En los techos de esas grandes mansiones de las afueras de Quito se observa claraboyas, tejas traslúcidas que permiten la entrada de la luz.
La primera vez que vi un mapa de esta ciudad dije sin ningún recelo: es una ciudad vaginal, útero, ranura entre dos cordilleras. Los conjuntos de montañas funcionan como los labios externos del órgano sexual femenino, y justo en la ranura, en lo que llaman el callejón interandino, allí la urbe se extiende. En la mitad de ese trayecto se nos presenta la loma del Panecillo: esta elevación sin duda es el clítoris.
Pese al parecido físico que le encuentro a la ciudad con una vulva, en ella las mujeres son matadas, desmembradas.
La primera vez que me acerqué a un muro donde anunciaban las desapariciones de chicas, creí que se trataba de una serie de conciertos de incipientes estrellas de música pop. Trato de entender, y no salgo de eso, de un intento, del pacto que irremediablemente se termina firmando.
He amado a una ciudad, estoy seguro que podría amar a otra.
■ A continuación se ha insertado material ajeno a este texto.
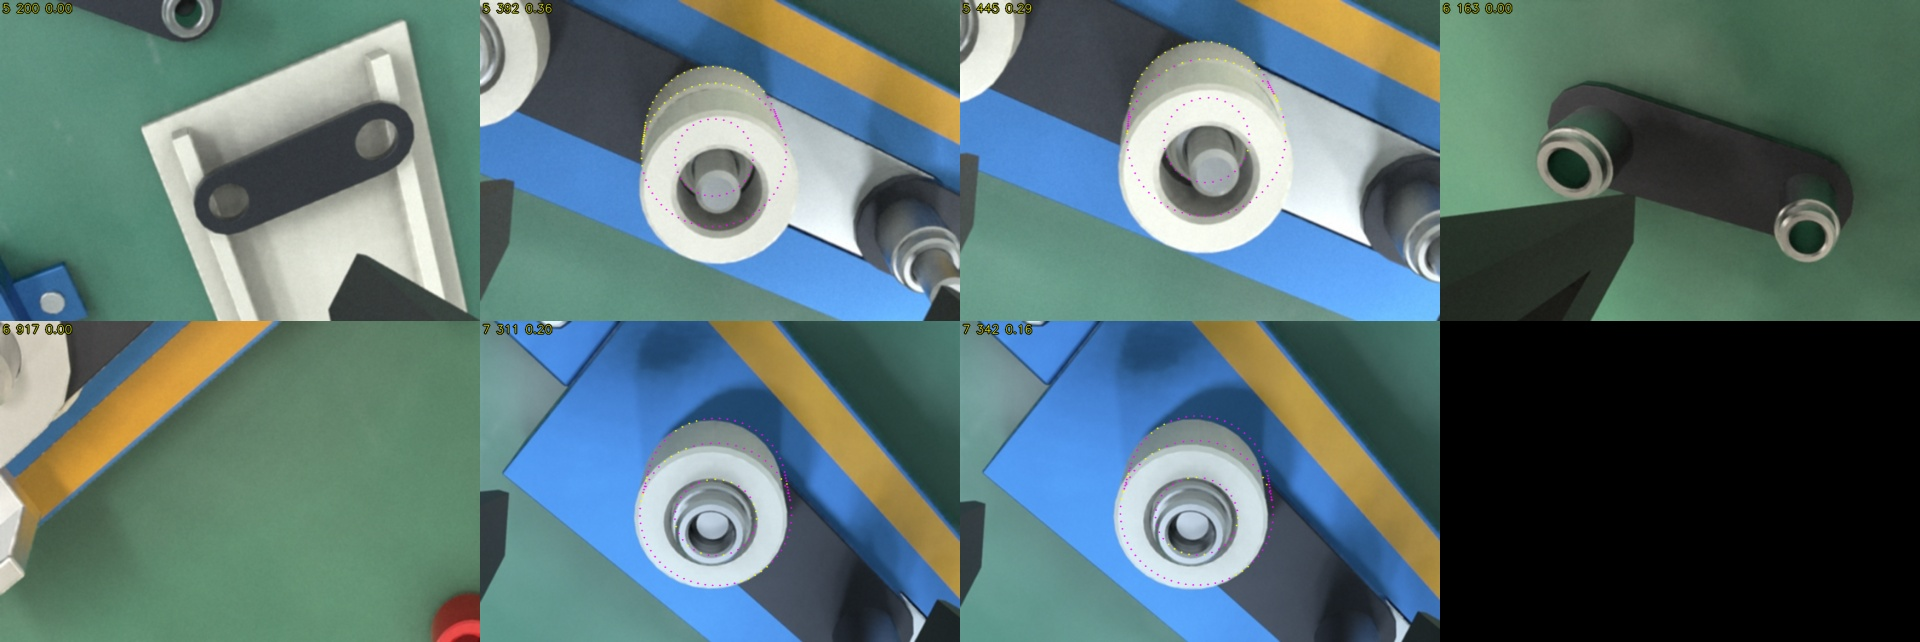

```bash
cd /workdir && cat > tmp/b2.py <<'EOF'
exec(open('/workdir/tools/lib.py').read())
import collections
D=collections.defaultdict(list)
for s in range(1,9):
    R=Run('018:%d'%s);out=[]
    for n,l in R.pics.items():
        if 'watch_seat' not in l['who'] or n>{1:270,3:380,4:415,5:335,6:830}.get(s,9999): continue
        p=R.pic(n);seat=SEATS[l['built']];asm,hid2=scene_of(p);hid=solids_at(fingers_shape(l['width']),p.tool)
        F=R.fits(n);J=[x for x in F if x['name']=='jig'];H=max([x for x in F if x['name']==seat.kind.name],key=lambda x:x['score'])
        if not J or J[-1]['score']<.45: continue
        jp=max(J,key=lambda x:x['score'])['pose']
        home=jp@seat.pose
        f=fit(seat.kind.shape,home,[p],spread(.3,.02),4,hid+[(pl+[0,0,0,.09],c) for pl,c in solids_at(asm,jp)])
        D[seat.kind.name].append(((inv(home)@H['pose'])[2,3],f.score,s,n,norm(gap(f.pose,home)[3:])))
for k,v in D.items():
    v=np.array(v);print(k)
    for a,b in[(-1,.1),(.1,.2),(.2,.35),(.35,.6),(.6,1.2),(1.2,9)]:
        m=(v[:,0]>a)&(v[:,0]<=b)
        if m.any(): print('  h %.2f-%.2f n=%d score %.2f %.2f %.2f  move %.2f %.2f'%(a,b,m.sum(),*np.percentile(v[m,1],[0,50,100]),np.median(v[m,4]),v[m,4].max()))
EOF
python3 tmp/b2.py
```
Las ciudades quieren con desprecio. Amar a una urbe es a amar la muerte, es amar las piedras, el asfalto, el cemento, lo aparentemente insensible.
Escribir es como grabar una película porno: es más exhibicionista. El actor porno muestra su cuerpo, la piel, el sexo, llega a la eyaculación abundante, viscosa. El escritor está mostrando constantemente sus ideas, su ideología, lo que piensa, ésta es su exhibición patética, no llega a ningún lugar. Comparte lo mejor que una persona puede tener, sus ideas, a la vez sabe que lo que ofrece a casi nadie interesa. Visualmente no hay cómo medir, pesar un cúmulo de ideas, en eso el actor porno le gana al escritor.
Solo cuando el escritor, el artista, toma partido, cuando no es sólo un escribano, y pone en práctica su texto; solo en ese caso se equilibran actor porno y escritor.
La escritura sale de los límites de la hoja. En ese desbordamiento, en ese derrame, en esos residuos, escombros, restos, es donde está el arte que me interesa.
En aquellas fotos de Quito, como en un desbordamiento desterrado, se hablaba de la ciudad sin estar ella presente. La referencia en muchos casos es la realidad. La conferencista, alta de cabello corto, canoso, no había nacido en el Ecuador ni mucho menos en Quito.
¿Por qué no aplicamos la misma teoría con las personas? ¿Por qué no nos hacemos amigos, o nos enamoramos de las referencias? Porque insistimos en conocer la esencia, llegar al fondo, si el fondo no existe está roto. En la medida que se avanza, hay más oscuridad, se hace difícil el trayecto. Quizás por eso muchas personas centran sus vidas en ir conociendo amigos, amantes, ciudades. Unos meses: suficientes para conocer un poco el pensar, reconocer el color de la piel, algunas calles.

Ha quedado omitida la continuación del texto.